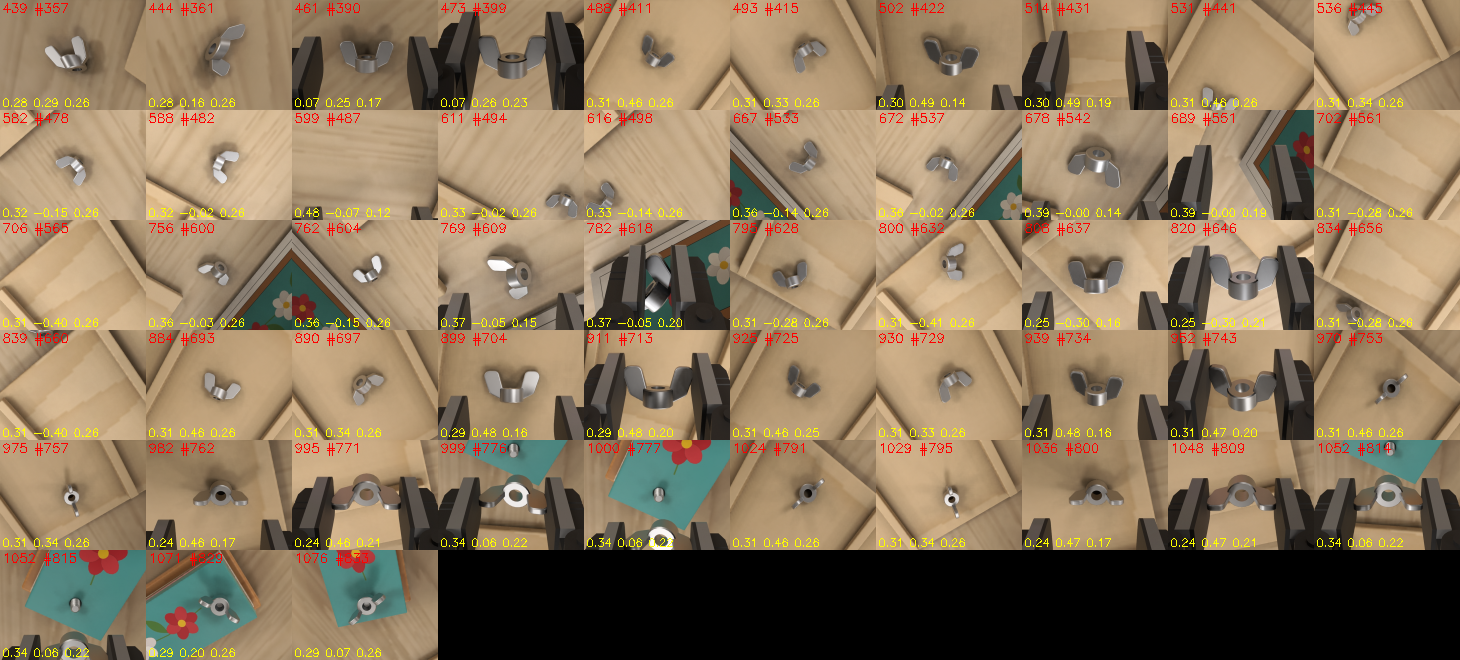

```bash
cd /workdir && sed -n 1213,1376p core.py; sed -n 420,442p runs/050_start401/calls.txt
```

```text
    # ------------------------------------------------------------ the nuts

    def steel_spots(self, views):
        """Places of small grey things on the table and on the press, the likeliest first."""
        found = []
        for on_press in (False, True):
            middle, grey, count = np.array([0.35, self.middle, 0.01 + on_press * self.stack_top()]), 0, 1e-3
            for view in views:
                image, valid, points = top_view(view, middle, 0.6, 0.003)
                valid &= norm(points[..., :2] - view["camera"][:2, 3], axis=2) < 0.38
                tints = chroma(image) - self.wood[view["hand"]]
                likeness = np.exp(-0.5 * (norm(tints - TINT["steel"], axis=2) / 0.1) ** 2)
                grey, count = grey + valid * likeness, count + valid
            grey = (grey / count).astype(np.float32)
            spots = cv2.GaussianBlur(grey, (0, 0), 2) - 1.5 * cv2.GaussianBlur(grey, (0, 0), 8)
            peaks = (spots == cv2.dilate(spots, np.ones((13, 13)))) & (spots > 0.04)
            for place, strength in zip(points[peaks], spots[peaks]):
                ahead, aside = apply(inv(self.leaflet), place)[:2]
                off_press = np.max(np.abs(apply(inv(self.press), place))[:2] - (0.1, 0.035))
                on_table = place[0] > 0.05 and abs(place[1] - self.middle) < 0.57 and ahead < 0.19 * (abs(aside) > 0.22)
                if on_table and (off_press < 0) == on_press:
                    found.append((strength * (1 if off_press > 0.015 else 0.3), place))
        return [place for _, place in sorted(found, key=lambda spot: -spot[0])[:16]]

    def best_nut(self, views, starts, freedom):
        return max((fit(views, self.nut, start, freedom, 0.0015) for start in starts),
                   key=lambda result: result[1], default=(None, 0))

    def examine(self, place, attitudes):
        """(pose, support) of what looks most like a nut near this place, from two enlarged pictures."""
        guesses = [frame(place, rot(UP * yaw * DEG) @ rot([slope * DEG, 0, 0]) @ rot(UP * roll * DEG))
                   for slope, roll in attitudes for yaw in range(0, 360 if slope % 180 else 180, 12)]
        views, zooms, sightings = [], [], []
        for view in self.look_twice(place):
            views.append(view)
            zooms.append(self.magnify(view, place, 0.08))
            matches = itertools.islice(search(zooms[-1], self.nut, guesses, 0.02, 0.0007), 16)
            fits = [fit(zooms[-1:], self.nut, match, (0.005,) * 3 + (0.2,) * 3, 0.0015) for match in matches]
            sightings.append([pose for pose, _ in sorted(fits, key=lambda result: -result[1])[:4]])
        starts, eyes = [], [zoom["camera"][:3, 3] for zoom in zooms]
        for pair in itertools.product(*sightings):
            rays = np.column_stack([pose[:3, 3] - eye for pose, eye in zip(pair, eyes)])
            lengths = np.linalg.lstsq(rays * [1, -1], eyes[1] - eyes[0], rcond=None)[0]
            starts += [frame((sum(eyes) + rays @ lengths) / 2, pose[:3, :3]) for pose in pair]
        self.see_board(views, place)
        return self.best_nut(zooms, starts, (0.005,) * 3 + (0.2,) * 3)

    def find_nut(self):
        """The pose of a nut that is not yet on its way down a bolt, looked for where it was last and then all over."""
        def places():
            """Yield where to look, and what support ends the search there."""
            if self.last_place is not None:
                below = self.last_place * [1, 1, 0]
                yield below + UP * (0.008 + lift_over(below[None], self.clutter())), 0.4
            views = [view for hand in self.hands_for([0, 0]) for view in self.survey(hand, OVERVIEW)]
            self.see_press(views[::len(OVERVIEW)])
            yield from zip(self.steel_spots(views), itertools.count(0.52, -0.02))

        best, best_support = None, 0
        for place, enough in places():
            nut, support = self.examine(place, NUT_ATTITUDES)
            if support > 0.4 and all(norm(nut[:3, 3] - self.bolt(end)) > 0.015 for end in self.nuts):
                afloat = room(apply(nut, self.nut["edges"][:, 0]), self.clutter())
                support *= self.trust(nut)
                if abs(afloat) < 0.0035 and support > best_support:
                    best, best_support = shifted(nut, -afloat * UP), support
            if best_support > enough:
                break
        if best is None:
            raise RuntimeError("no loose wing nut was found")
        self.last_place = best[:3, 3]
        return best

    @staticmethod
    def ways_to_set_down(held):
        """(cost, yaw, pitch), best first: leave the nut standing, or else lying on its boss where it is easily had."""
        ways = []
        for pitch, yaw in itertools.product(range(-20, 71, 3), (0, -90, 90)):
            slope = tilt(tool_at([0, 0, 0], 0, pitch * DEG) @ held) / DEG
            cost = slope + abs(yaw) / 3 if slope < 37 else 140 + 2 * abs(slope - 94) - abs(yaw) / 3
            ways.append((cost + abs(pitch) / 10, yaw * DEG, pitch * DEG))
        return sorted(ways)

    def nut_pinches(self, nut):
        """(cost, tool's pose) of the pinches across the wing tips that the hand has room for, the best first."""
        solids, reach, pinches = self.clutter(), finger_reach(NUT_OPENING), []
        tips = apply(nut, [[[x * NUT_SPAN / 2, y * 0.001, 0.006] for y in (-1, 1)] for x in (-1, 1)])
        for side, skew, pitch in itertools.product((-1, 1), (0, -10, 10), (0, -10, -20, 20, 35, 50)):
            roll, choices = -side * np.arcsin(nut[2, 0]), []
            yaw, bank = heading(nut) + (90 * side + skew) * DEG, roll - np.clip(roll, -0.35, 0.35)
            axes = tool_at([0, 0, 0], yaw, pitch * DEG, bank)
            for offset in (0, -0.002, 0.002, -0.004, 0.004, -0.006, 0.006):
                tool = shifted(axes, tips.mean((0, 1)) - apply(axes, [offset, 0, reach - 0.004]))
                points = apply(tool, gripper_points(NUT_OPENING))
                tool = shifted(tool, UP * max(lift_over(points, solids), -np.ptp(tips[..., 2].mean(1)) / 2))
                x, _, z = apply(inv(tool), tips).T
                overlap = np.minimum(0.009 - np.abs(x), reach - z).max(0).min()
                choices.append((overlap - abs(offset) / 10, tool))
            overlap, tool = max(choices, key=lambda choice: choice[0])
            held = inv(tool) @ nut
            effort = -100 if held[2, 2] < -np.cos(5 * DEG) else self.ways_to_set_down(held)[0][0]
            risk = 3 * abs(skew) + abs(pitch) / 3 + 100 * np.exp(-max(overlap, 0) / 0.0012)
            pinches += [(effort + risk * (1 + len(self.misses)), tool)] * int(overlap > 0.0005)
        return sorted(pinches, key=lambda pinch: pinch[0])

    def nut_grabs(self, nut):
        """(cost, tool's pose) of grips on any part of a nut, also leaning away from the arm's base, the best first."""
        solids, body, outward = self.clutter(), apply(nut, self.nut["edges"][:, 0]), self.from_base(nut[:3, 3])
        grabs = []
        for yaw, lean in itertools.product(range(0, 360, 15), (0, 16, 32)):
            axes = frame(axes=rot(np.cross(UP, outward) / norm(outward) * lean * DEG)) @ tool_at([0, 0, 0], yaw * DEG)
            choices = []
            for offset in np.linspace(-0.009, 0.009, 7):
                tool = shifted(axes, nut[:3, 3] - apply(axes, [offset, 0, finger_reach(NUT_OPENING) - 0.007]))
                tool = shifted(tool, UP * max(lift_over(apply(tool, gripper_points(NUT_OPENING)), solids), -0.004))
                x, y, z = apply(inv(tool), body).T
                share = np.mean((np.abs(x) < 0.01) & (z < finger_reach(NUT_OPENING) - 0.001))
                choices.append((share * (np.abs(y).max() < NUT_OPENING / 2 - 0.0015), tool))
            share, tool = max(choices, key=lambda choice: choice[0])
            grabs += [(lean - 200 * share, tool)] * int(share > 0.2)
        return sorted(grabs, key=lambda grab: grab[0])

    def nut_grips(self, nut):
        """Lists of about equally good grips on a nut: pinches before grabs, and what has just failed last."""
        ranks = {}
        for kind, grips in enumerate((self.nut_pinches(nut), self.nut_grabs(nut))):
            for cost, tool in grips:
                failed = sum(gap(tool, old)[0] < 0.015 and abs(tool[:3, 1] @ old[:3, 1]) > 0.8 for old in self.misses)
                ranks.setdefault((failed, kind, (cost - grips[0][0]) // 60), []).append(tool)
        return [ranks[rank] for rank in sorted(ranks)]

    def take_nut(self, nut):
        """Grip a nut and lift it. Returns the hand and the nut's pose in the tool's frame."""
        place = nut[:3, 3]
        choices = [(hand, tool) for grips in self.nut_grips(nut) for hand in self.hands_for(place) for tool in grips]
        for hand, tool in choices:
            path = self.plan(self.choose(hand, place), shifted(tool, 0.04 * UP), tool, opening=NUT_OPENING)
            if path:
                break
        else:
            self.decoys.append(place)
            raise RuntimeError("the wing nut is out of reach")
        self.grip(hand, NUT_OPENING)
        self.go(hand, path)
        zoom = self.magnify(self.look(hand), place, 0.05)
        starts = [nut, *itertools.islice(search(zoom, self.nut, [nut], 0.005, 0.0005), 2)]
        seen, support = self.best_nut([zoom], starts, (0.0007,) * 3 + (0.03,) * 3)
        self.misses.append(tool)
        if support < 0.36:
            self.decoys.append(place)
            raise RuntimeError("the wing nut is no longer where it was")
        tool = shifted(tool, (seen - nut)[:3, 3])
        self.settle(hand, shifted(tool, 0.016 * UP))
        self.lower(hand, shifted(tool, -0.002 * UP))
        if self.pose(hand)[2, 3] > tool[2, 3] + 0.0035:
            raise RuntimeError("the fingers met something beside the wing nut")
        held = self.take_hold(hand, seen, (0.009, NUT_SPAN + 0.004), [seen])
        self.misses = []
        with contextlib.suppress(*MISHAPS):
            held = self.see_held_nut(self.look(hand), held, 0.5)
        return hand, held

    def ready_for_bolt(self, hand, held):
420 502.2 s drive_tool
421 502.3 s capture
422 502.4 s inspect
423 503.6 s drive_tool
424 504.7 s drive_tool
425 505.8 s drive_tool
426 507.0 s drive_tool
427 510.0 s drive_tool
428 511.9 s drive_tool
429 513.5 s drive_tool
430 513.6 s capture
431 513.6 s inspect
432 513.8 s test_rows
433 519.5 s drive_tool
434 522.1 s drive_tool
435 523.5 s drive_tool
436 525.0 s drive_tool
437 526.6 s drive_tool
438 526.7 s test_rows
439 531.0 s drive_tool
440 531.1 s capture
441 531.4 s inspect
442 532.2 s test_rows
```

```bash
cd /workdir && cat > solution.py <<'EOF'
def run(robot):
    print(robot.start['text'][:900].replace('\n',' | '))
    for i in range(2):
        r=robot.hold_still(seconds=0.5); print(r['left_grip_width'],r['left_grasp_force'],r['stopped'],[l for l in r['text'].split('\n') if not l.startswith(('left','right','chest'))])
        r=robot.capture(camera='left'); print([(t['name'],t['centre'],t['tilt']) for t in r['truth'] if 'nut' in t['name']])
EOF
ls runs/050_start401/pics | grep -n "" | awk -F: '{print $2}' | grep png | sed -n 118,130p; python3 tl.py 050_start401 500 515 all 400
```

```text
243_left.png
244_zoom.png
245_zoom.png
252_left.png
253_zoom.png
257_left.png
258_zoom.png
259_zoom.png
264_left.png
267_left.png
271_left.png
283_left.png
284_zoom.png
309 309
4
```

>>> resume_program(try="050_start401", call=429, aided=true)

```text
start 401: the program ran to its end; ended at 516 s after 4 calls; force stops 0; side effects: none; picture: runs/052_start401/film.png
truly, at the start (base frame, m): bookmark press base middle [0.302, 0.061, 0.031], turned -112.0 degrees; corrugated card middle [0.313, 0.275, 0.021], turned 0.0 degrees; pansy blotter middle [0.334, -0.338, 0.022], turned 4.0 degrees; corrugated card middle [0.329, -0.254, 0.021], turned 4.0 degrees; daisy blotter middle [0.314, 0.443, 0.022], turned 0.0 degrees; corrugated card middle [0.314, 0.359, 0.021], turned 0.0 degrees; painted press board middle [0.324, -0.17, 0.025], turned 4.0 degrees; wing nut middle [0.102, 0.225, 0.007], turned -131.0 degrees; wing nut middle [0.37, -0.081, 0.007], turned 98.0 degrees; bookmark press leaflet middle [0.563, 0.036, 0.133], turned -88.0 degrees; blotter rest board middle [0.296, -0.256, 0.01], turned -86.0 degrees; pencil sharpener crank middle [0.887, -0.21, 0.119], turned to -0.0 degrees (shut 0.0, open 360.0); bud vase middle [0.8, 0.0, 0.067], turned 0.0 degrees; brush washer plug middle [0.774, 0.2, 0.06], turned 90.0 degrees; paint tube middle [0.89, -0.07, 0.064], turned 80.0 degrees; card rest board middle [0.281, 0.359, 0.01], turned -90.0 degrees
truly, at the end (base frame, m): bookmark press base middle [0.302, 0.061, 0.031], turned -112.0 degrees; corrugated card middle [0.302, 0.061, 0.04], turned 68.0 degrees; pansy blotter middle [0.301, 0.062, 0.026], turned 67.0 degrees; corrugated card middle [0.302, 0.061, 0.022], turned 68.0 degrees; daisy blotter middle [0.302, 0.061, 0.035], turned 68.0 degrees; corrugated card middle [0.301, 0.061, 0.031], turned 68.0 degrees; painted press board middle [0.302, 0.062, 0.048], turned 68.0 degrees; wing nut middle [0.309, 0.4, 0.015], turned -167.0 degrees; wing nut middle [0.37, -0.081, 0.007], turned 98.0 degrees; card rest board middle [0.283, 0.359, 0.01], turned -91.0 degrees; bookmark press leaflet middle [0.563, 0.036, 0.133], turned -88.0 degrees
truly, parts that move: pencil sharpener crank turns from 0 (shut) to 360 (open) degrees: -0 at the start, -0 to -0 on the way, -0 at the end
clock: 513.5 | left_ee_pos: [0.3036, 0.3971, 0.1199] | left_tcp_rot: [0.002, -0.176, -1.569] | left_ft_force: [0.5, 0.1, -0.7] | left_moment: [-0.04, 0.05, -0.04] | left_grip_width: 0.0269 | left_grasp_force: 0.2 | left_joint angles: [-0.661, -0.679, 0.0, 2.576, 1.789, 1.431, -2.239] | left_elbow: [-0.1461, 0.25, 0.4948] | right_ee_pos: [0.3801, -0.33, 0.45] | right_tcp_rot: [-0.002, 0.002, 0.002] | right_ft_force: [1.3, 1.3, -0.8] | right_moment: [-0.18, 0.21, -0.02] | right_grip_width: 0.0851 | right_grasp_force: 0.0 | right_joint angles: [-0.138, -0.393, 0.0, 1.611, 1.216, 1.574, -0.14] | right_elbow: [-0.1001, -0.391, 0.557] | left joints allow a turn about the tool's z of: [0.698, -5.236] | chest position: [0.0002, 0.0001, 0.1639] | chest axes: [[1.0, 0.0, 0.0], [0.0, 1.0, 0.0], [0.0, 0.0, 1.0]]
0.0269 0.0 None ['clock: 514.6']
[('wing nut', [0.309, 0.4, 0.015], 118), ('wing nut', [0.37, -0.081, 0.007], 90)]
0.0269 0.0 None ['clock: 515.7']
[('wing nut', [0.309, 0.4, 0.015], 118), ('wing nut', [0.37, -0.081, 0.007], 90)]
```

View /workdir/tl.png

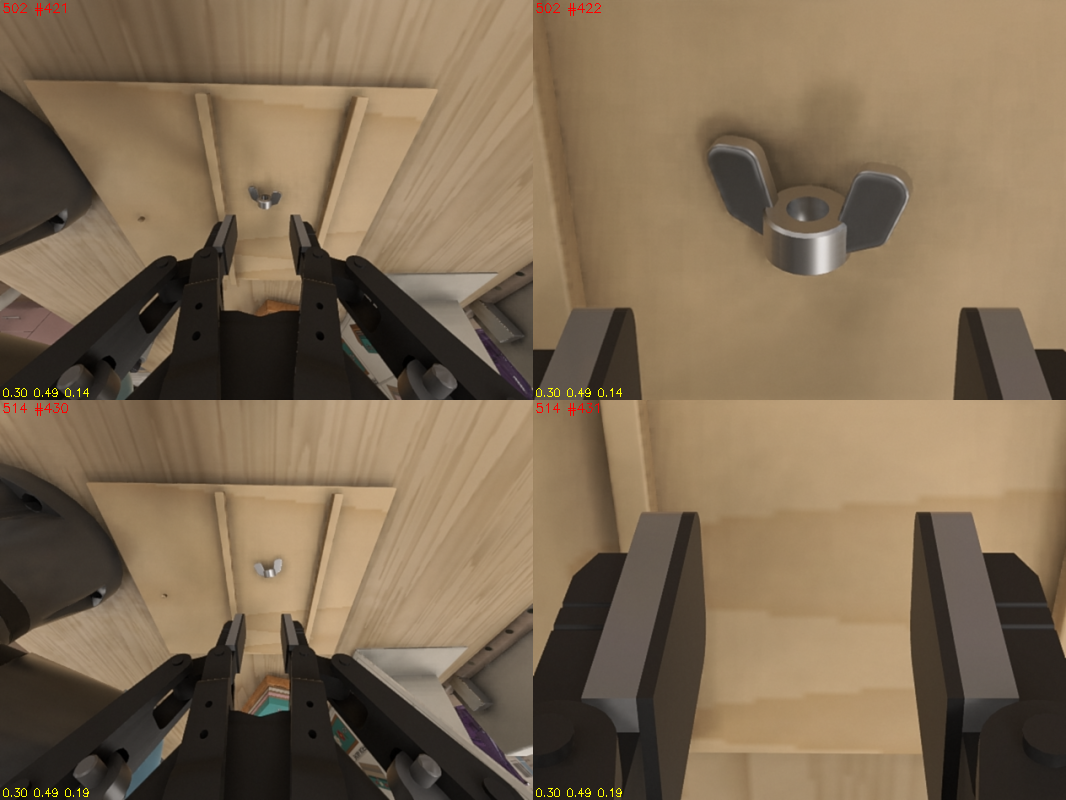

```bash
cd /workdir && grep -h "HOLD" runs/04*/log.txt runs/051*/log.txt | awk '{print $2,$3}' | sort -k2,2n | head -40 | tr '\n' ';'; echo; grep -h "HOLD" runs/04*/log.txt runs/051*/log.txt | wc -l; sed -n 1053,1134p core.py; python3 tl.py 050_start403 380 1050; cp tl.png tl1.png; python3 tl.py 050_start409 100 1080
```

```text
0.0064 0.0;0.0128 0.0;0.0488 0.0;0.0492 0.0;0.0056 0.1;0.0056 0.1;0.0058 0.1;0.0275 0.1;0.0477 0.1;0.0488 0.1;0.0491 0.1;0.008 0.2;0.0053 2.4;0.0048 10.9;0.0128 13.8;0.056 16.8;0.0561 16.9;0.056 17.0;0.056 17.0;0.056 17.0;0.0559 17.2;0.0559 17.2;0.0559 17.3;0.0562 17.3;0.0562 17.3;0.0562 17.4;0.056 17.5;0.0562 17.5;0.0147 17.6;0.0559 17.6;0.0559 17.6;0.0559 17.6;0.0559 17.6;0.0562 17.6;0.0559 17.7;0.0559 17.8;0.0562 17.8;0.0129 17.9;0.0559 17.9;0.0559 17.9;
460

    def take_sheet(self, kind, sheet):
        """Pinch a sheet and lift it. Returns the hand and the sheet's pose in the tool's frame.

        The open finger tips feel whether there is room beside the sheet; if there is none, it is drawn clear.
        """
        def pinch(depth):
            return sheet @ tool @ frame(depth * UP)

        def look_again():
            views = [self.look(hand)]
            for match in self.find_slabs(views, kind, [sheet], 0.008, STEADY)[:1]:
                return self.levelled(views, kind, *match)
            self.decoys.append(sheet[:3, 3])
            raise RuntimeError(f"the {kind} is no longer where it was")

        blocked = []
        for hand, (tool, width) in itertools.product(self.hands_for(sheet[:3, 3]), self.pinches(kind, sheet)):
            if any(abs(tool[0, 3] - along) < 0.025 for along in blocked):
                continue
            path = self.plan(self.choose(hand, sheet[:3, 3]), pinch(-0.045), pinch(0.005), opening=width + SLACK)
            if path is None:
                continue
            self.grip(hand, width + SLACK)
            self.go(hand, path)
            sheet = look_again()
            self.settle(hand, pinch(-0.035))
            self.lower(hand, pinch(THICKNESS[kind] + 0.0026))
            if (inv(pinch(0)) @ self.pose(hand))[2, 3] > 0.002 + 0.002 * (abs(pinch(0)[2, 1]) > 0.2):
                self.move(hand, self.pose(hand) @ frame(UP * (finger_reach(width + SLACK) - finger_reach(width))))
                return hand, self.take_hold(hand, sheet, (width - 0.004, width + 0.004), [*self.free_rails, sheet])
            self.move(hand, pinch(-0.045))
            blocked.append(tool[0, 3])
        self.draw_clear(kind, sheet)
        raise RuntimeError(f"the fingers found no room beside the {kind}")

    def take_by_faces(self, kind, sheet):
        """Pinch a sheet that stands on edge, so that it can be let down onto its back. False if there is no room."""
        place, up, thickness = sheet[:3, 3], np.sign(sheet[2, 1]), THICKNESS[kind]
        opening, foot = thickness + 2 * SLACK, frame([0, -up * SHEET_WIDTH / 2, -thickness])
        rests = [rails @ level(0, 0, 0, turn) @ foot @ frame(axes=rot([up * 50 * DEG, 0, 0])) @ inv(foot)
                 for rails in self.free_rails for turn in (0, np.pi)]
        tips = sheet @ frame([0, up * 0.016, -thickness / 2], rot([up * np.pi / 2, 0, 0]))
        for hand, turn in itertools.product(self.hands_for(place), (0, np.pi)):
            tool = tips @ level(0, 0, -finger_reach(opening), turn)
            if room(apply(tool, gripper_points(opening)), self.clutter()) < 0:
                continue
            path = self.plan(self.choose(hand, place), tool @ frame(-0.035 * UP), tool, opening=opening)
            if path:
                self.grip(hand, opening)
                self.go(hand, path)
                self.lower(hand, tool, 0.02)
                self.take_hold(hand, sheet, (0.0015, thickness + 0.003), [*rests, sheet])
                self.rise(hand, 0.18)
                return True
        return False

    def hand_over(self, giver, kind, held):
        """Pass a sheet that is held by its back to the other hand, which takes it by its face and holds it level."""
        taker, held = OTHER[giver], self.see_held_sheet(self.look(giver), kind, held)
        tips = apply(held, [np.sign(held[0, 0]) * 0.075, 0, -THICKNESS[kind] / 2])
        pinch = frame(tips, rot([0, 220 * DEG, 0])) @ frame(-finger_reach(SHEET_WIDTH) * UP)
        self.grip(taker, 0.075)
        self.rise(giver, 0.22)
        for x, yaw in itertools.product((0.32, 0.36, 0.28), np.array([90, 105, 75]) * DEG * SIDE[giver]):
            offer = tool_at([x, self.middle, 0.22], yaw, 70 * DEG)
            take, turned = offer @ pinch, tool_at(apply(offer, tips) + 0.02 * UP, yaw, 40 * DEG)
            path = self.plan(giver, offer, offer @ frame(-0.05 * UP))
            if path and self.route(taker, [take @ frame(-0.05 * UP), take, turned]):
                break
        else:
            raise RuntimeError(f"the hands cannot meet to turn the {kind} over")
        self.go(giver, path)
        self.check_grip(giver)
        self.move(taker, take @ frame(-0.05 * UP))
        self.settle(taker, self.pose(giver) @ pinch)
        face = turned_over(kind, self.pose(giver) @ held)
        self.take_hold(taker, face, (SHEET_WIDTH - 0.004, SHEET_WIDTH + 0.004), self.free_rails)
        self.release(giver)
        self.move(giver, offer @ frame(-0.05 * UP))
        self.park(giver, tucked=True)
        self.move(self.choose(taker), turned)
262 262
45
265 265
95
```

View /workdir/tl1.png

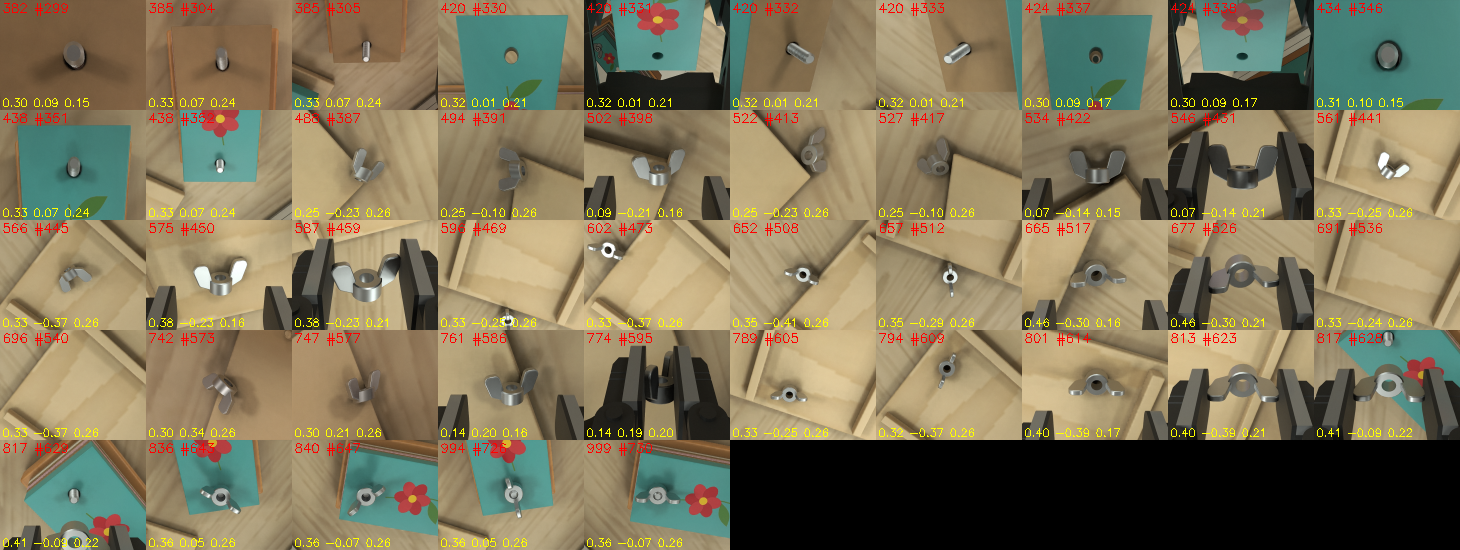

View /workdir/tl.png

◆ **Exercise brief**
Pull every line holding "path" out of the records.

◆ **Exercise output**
            path = self.plan(self.choose(hand, place), shifted(tool, 0.04 * UP), tool, opening=NUT_OPENING)
            if path:
        self.go(hand, path)
            path = self.plan(self.choose(hand, sheet[:3, 3]), pinch(-0.045), pinch(0.005), opening=width + SLACK)
            if path is None:
            self.go(hand, path)
            path = self.plan(self.choose(hand, place), tool @ frame(-0.035 * UP), tool, opening=opening)
            if path:
                self.go(hand, path)
            path = self.plan(giver, offer, offer @ frame(-0.05 * UP))
            if path and self.route(taker, [take @ frame(-0.05 * UP), take, turned]):
        self.go(giver, path)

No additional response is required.